We’ve made a survey among our female clients and in general a Ukrainian lady spends 40-60 minutes to get ready right before the date (to get dressed) and up to 5 hours in total making her nails, preparing her hair, getting new shoes or dress, doing make-up or even visiting a make-up studio or a hairdresser right before the date to get a perfect make-up and hair. As you can see Ukrainian woman is investing her time, money and energy into a first date even though it can be the first and last date with the gentleman and she will have to repeat the whole routine again for the next date.

Last year we have been sponsoring the event for the ladies where I also was speaking about dating, matchmaking and searching for your best half and as a sponsor we had to provide several gifts for the lottery. We have decided to be more creative than that and set a “competition”. There were about 300 Ukrainian girls of different ages and professions at the event and we have asked them to describe the worst first date that they ever had and the “winners” would get a “compensation” from us – a beautiful bagpack with our logo.

To our surprise so many ladies have volunteered to share their nightmare first dates. One of the ladies said that the gentleman during their first date told her “you can not only have a drink but also eat something small”. The ladies in the audience were nodding their heads recognizing themselves in similar situations.

Another lady told that she has met a guy online and he has invited her out on Saturday night. She has spent Friday lunch break shopping for a new dress. On Saturday she has spent 4 hours at a beauty saloon getting a fresh manicure and pedicure and refreshing her haircut. Before the date she went to another beauty saloon to get her make-up and hair done. From the salon she took a taxi to return back home and change and at 7 p.m. her date came over to pick her up by his car. She didn’t have a chance to eat properly during the day, because she was busy with her beauty routine, so she was pretty hungry and her date has taken her to the coffee shop similar to American Starbucks. They had coffee and sandwiches there. He told her about all his difficulties at work, his witchy ex-wife, all his friends and expensive vacation he just had. He has paid the bill which was about 20$ and told her that he lived in the walking distance from that coffee shop, so it would be not reasonable for him to drive her to the other part of the city, where she lived. Besides, he has picked her from home, so for sure she can afford a taxi and the metro station was located nearby.  Just like that at 10 p.m. he stood up and walked back home. At 10 p.m. she was wearing a thin dress, uncomfortable shoes and was really far from her apartment. The battery of her phone went low, so she had to ask the staff of the coffee shop to call her a taxi. She had to wait for 30 minutes because taxi drivers were not willing to go to that area. It has started to rain. The taxi has finally arrived and the taxi driver has tried to be “funny” and flirt with her. She got home at almost midnight sad, disappointed and hungry. The taxi back home cost her 25$. She has spent about 80$ to do her hair, nails and make-up especially for this date. The taxi from beauty saloon cost her 10$, the new dress – 70$. She has spent her Saturday getting ready for that “date”. Two days after that guy from the terrible date called her to ask if she was interested to come over to him and watch a movie. She declined his offer. She has invested so much time, passion, hope and money into that “date” and she has decided to share that experience with 300 ladies, so finally she got the compensation – our bagpack.
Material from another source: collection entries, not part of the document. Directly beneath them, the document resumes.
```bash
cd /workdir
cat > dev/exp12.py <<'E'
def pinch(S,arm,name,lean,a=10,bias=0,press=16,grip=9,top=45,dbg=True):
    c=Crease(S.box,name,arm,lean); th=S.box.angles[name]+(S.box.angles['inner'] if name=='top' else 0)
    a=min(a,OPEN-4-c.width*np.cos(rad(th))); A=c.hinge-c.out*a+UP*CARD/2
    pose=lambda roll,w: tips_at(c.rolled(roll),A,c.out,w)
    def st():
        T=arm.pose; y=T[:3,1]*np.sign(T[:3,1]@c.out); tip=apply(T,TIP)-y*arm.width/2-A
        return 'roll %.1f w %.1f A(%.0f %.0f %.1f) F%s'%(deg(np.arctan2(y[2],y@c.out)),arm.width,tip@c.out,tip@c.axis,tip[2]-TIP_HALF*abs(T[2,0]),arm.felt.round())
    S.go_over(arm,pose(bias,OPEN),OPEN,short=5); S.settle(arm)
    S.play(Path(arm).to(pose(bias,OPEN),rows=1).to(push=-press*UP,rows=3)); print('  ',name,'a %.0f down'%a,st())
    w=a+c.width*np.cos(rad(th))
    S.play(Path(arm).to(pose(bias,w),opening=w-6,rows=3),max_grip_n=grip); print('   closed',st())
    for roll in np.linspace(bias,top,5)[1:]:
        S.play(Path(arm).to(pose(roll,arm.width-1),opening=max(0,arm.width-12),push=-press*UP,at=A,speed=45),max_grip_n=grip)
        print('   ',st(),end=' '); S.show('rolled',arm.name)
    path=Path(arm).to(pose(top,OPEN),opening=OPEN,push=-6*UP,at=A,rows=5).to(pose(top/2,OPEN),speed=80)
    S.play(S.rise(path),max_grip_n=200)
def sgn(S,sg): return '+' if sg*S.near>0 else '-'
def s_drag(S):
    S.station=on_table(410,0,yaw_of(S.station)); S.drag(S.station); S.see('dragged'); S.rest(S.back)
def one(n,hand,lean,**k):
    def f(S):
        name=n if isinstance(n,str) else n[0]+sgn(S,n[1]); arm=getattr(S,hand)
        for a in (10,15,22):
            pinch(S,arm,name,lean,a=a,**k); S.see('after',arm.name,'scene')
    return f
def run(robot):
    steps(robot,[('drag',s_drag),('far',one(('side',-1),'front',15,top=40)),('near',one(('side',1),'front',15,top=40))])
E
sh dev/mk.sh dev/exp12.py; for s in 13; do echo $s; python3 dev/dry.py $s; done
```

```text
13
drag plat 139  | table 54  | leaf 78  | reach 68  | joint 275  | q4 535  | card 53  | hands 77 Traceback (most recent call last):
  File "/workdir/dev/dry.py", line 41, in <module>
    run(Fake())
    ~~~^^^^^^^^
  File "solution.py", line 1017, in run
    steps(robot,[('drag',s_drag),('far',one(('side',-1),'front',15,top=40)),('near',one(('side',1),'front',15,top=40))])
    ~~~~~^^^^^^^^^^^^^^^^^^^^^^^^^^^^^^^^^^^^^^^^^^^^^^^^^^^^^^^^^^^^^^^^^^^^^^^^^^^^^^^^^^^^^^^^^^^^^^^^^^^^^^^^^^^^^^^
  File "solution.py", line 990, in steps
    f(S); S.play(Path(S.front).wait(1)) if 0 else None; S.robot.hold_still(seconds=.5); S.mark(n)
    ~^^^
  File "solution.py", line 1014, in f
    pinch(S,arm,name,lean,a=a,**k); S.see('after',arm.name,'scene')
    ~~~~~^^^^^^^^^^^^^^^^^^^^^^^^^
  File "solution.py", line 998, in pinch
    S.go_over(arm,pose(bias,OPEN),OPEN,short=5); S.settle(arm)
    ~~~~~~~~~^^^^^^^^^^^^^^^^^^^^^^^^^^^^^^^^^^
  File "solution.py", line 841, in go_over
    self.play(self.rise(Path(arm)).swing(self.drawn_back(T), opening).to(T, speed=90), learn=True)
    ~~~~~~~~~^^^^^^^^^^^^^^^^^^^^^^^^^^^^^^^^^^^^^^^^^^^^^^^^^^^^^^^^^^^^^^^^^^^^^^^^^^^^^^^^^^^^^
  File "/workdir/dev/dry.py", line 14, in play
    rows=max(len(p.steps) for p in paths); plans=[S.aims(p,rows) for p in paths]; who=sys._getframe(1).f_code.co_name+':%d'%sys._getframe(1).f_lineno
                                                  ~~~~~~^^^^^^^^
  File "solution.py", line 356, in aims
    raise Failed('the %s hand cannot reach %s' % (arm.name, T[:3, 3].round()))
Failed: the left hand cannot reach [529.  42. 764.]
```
Another lady has shared a story. A friend of a colleague invited her to the movie. He has bought the tickets and emailed them to her beforehand, which she thought was nice. He has texted her, that he knew she would be driving past his house on her way to the cinema and has asked her to pick him up. She has agreed. When she got the address and has googled it, it turned out he lived in the opposite part of the city. On Friday night it took her 50 minutes to drive to his area to pick him up. Another 40 minutes to drive to the cinema. After the movie he has suggested to have some drinks at the bar by the cinema. He had a glass of wine and she had to have water, because she was driving and that bar didn’t serve non-alcohol drinks. After the “drinks” he has asked, if she could drive him back home because he has bought the tickets and it would be fair, if she has invested into their date too. She felt too polite to say no. On the way back he has asked if it was ok if she stops by the 24/7 supermarket, because he really needed to buy something. They went to the supermarket and he bought some food. She almost drove him back home when he has asked if they could stop by his favorite bakery. She said that probably it was already closed on Friday night. She was right. The next 30 minutes they were looking for a place that worked at night and sold croissants, which he eventually didn’t buy “because they were not fresh enough”. She drove him safely home after midnight. Her phone battery went low and she couldn’t use the Google map anymore to find the way out of the new unknown area. She got lost several times and when she finally got home her parking lot in front of her house was taken, so she had to search for a free parking spot, which happened to be two blocks away. Alone at Friday night she was walking back home holding her fancy stilettos in her hand in case she had to run. When she finally got home she had two glasses of wine and texted her “date” that she hoped he made it safe back home. He has texted her next morning, that he did not feel a “sparkle” between them. She got a backpack from us and became my matchmaking client. She already had several great dates with one interesting gentleman.  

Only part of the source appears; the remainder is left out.